Kuasa hukum FJHK Irmanputra Sidin sebelumnya menyampaikan UU MD3 ini perlu diuji karena dianggap melanggar hak konstitusional warga negara untuk mendapatkan perlakuan yang sama di hadapan hukum. Salah satu hal yang menjadi perhatian FJHK adalah pemanggilan paksa terhadap masyarakat yang dinilai bertentangan dengan prinsip kedaulatan rakyat dan prinsip DPR sebagai wakil rakyat.
revisi UU MD3
Pemanggilan paksa yang tercantum dalam Pasal 73 ayat (4) huruf b dan ayat (5) UU MD3 dinilai FJHK menjadikan masyarakat sebagai korban dari pemanggilan paksa. Adapun ketentuan Pasal 73 ayat (4) huruf b menyebutkan bahwa Polri wajib memenuhi permintaan DPR untuk memanggil paksa setiap orang yang tiga kali berturut-turut tanpa alasan yang sah tidak hadir dalam rapat DPR.
Sementara Pasal 73 ayat (5) menyebutkan, bahwa dalam menjalankan panggilan paksa tersebut Polri diperbolehkan menyandera setiap orang paling lama 30 hari.

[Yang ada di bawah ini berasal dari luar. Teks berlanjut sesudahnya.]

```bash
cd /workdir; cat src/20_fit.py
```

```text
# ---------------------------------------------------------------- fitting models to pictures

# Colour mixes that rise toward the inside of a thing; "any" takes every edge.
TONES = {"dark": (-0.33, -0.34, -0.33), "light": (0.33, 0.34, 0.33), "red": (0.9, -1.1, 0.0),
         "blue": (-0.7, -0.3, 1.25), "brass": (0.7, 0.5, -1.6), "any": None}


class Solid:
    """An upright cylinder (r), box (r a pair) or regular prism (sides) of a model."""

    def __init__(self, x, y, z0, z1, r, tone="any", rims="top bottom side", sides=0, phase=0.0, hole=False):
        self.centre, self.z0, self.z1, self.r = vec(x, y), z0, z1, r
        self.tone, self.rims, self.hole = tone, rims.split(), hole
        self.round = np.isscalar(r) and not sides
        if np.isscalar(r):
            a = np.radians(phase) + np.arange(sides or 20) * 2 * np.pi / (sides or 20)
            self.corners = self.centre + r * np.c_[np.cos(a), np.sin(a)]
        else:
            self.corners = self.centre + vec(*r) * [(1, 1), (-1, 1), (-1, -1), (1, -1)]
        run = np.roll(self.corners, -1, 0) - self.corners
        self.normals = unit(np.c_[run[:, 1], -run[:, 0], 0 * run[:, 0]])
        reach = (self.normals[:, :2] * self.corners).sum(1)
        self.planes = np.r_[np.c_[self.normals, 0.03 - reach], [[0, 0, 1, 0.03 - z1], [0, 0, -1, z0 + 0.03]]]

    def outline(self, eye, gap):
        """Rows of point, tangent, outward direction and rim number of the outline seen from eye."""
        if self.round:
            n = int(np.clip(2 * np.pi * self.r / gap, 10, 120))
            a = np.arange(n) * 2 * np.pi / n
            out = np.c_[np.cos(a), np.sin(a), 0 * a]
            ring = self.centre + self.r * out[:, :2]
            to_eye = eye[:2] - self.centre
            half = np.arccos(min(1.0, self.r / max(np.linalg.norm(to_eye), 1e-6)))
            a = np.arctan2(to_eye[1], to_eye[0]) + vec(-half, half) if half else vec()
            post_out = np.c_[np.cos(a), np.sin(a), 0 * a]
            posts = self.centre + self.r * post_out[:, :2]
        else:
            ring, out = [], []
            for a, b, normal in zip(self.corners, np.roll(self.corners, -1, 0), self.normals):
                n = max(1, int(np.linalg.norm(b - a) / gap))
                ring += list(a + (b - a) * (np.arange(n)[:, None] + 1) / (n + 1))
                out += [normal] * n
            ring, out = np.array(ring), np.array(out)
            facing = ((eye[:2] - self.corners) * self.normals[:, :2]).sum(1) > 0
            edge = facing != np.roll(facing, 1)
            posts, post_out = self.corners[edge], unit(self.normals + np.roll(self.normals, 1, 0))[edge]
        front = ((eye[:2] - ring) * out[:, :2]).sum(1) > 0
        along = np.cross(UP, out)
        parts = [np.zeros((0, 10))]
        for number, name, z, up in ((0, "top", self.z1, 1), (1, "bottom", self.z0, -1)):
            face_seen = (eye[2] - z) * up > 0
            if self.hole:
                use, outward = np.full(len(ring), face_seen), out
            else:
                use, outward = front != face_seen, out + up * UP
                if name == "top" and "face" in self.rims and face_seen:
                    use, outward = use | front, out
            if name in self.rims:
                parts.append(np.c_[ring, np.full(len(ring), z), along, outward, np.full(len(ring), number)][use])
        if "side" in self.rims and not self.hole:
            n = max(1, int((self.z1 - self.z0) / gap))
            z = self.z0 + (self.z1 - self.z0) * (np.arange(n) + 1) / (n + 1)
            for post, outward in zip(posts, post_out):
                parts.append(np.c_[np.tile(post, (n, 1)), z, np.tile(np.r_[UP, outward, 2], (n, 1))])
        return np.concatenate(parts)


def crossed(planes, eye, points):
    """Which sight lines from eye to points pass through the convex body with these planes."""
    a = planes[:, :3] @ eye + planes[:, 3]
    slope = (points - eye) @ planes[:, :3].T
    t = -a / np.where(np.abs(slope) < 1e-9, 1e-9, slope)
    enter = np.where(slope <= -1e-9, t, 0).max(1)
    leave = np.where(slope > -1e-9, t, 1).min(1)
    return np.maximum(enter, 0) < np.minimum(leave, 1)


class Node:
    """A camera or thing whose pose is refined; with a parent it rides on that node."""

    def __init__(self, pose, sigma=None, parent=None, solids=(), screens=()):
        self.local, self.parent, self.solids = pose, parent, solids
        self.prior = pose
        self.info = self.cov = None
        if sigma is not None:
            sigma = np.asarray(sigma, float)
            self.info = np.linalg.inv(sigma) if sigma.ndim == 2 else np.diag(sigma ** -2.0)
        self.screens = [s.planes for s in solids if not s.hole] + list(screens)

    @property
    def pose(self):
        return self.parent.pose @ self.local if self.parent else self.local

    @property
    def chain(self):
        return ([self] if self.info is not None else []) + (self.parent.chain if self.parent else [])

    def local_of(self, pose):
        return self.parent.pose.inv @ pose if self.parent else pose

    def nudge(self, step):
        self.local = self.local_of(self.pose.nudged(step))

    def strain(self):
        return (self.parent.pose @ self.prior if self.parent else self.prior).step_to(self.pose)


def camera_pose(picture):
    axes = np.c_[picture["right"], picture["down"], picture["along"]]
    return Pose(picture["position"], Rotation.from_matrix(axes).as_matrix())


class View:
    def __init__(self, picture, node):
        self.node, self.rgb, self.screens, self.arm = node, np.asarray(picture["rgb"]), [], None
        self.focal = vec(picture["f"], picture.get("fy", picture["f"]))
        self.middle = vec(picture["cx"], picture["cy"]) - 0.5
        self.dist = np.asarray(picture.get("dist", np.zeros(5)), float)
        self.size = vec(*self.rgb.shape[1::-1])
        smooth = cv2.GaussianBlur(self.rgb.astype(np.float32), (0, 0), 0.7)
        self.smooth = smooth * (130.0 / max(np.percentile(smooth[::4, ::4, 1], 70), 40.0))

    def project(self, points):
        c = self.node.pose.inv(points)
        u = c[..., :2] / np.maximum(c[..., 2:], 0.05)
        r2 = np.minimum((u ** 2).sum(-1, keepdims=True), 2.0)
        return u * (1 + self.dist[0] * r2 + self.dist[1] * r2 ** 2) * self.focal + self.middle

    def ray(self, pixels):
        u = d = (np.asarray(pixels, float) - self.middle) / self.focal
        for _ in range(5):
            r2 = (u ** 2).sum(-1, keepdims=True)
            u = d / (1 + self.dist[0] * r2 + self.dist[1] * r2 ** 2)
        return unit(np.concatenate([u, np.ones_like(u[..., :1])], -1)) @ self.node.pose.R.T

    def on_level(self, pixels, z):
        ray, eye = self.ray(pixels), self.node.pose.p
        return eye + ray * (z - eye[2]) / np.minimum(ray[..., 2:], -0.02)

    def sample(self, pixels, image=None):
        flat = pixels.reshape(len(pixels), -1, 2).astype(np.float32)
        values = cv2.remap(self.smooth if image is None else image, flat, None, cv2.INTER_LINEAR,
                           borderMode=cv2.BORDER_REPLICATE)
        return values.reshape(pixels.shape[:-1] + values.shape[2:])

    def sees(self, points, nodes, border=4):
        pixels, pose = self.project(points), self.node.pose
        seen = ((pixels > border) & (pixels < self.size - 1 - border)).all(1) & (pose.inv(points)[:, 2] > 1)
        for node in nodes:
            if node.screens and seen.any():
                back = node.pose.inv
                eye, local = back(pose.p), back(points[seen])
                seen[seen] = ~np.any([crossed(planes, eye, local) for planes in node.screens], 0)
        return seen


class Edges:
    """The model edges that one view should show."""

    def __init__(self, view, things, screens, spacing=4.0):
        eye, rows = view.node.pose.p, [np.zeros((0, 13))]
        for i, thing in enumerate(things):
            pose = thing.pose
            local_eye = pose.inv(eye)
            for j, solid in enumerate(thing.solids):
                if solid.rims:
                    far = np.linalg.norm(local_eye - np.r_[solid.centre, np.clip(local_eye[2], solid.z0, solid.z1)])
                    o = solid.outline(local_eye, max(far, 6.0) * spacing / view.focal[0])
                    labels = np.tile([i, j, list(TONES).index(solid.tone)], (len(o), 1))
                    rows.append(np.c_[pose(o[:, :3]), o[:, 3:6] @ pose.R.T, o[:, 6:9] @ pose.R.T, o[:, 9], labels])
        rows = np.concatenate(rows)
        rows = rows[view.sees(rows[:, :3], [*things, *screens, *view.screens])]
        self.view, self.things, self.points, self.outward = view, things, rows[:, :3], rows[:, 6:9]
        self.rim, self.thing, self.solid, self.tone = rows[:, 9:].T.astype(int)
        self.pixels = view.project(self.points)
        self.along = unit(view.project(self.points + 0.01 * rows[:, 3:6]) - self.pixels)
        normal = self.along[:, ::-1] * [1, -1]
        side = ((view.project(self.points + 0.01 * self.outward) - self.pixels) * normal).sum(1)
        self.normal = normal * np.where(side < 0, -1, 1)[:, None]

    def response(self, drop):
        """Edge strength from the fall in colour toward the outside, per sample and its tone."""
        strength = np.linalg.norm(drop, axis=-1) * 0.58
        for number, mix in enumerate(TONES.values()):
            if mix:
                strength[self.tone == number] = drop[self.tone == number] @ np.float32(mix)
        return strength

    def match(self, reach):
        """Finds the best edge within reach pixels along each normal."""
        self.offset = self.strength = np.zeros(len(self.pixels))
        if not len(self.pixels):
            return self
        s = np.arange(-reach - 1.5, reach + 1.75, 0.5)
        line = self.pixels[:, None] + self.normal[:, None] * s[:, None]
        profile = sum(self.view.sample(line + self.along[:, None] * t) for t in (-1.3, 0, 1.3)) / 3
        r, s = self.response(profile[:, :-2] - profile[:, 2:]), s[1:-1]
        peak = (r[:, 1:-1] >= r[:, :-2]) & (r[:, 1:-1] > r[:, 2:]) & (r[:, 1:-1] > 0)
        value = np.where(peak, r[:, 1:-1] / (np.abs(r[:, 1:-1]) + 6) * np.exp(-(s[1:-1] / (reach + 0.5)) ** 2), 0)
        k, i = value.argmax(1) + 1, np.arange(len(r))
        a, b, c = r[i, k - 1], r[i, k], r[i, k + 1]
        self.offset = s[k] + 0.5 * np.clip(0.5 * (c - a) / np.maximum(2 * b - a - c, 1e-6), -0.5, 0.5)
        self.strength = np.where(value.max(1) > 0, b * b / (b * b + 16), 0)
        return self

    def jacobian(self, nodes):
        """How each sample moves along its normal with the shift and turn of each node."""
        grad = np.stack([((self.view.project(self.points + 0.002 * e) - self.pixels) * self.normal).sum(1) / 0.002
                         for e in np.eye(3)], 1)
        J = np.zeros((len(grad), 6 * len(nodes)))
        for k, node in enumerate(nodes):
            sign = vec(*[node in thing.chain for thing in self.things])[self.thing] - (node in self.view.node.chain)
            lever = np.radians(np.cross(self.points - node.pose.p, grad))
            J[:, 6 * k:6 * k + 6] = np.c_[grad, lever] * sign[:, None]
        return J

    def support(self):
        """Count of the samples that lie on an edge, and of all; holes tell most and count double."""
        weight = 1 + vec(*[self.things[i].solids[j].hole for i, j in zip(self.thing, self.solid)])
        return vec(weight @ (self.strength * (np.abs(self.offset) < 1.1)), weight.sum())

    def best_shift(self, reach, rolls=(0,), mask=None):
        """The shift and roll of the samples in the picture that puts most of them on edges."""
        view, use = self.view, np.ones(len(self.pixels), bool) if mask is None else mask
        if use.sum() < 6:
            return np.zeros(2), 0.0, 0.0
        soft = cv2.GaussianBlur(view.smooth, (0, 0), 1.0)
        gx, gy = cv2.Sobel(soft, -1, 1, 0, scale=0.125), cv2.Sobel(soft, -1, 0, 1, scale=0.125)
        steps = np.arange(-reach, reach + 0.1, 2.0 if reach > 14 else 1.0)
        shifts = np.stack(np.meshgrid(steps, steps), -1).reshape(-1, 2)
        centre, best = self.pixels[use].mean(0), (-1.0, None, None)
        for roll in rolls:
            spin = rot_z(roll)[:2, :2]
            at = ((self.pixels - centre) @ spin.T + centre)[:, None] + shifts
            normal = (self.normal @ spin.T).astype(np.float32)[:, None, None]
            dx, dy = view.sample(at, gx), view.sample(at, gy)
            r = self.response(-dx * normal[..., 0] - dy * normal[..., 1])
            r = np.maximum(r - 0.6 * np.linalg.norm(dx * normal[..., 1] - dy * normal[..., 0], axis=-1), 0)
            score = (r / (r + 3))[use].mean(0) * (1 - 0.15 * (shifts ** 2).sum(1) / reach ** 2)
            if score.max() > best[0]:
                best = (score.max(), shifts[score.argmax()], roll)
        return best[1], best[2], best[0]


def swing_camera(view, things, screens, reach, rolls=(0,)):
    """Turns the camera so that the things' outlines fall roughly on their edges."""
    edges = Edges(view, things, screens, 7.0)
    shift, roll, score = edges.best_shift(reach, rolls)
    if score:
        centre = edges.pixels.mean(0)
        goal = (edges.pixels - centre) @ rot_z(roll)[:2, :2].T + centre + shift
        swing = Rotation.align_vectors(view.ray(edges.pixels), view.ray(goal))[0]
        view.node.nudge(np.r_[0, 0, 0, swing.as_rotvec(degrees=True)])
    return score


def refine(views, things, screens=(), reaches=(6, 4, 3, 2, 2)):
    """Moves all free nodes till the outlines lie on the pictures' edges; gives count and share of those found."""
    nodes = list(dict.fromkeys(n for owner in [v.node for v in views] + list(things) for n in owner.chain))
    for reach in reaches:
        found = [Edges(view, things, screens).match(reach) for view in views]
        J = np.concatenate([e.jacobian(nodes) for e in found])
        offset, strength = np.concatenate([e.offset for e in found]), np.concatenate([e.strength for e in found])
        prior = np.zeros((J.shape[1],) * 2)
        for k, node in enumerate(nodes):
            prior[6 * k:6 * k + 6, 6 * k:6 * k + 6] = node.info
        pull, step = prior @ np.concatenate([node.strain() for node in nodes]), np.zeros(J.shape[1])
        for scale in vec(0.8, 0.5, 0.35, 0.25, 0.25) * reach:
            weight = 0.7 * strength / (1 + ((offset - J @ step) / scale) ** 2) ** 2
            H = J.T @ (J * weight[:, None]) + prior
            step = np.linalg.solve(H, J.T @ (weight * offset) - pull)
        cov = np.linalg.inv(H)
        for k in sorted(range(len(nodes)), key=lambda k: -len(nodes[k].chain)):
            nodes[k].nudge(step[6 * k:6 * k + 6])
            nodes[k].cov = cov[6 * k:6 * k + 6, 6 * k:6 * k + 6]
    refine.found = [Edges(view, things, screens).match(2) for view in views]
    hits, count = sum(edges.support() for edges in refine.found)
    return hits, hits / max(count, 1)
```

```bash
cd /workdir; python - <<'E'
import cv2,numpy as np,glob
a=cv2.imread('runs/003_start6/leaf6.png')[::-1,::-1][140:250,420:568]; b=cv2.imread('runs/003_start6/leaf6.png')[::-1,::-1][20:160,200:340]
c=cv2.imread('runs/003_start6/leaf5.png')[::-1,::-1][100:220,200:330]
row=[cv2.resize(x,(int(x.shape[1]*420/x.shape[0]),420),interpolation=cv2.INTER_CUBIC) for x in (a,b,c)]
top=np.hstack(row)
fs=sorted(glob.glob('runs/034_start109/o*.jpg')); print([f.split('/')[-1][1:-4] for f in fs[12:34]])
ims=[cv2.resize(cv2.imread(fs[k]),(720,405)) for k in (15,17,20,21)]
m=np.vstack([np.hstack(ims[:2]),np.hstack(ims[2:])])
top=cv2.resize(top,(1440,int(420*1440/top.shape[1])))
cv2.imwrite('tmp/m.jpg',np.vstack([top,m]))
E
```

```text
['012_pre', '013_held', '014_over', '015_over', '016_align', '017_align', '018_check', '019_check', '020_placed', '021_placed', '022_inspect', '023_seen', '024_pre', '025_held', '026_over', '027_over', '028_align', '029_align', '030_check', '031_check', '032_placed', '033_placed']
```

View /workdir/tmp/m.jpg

"Jelas merugikan hak konstitusional para Pemohon yang merupakan warga negara, untuk dapat diperlakukan sama di hadapan hukum, hak untuk mendapatkan kemerdekaan mengeluarkan pikiran dengan lisan dan tulisan," kata Irman melalui pernyataan tertulisnya beberapa waktu lalu.